Such misinformed views are forgivable when held by the average Joe on the street, but Higgins says this "misconception of silly young girls" is something she hears "coming out of the mouths of ministers and senior police officers."

"I hear it," she says. "And it makes my blood boil."

Higgins tells me one example of a client she's spoken with over 100 times, a case that is still on going. The victim is 56; and her perpetrator repeatedly sent explicit images of her to her son to the point where their relationship has broken down. When she went to the police she was told she was overreacting, to ignore it, and that she shouldn't have taken the pictures in the first place. Since that case, Higgins says that "police response has improved but it's still very poor, victim blaming is rife, and there are a lot of inconsistency."

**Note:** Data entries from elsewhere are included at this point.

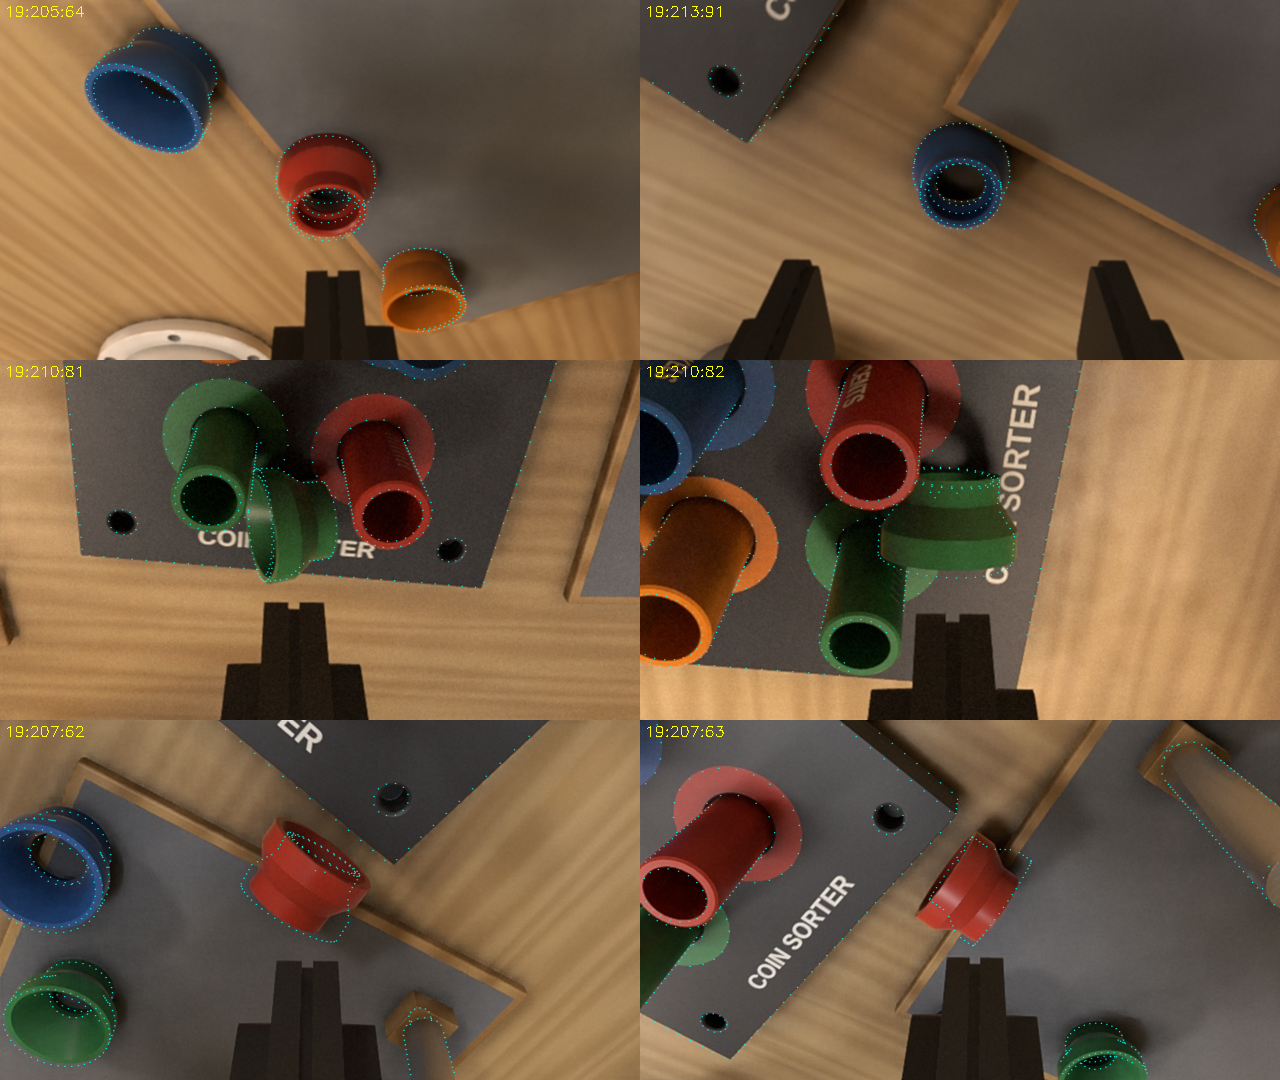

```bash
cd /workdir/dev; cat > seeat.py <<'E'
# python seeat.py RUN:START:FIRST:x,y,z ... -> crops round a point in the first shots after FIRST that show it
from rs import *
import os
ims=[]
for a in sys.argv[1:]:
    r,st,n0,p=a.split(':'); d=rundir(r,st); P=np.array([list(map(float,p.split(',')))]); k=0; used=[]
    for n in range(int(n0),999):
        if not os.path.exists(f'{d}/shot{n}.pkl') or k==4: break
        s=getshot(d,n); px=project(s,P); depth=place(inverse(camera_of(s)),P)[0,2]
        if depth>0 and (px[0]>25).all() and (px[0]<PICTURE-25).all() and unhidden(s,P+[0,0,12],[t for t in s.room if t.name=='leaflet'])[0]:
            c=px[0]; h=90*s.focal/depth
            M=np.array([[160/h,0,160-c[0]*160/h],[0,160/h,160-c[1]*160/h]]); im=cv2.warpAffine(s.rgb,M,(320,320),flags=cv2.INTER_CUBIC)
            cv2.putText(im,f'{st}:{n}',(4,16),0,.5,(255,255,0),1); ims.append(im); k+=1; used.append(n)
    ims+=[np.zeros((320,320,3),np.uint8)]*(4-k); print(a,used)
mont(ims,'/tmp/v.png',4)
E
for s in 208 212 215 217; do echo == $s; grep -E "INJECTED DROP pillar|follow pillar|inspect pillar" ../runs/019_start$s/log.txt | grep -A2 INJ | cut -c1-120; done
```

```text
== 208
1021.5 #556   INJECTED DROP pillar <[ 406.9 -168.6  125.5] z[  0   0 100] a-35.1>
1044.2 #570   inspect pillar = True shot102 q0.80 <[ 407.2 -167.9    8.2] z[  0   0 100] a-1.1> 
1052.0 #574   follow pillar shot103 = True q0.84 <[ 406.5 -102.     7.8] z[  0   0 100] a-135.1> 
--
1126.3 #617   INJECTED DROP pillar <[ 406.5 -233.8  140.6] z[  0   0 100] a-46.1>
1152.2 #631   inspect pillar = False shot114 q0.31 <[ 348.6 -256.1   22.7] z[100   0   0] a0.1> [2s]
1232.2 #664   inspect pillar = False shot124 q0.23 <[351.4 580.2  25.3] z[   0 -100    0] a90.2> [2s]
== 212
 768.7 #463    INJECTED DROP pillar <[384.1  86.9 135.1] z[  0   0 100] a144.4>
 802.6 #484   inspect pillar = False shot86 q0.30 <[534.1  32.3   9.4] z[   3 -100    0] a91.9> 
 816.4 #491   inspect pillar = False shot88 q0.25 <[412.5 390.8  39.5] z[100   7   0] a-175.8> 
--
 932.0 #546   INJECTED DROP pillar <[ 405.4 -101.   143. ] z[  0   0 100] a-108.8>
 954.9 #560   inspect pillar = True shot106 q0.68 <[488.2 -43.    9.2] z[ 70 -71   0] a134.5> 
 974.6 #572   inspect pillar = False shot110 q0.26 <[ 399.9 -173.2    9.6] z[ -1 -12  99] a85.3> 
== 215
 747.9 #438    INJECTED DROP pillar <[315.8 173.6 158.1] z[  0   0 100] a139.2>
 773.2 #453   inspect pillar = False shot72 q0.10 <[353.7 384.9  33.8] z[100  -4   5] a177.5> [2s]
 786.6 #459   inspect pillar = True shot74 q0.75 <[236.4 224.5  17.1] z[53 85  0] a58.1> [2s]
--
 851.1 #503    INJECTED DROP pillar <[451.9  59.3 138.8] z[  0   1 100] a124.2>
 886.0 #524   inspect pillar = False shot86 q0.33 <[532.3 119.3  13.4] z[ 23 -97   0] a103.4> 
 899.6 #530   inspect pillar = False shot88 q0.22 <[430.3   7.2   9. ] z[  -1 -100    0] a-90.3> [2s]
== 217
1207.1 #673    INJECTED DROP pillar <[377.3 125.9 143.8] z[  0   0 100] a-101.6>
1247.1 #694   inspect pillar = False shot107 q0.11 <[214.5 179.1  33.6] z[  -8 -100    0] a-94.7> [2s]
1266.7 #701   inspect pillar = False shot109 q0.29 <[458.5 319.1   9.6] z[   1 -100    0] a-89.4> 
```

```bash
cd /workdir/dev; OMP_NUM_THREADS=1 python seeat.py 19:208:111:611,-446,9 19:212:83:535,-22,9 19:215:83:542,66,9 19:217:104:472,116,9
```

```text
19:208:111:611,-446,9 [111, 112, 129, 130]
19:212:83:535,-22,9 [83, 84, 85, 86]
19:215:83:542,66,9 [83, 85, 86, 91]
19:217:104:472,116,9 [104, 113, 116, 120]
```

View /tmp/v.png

The helpline is just the tip of the iceberg. As Nicky Morgan, Secretary of State and Women and Equalities Minister, tells us: "Circulating intimate photos of someone without their consent is never acceptable, and we need to educate people to the dangers of sending intimate images. The helpline is just the beginning of this and until revenge porn no longer exists we will continue to evolve our approach on combatting the problem."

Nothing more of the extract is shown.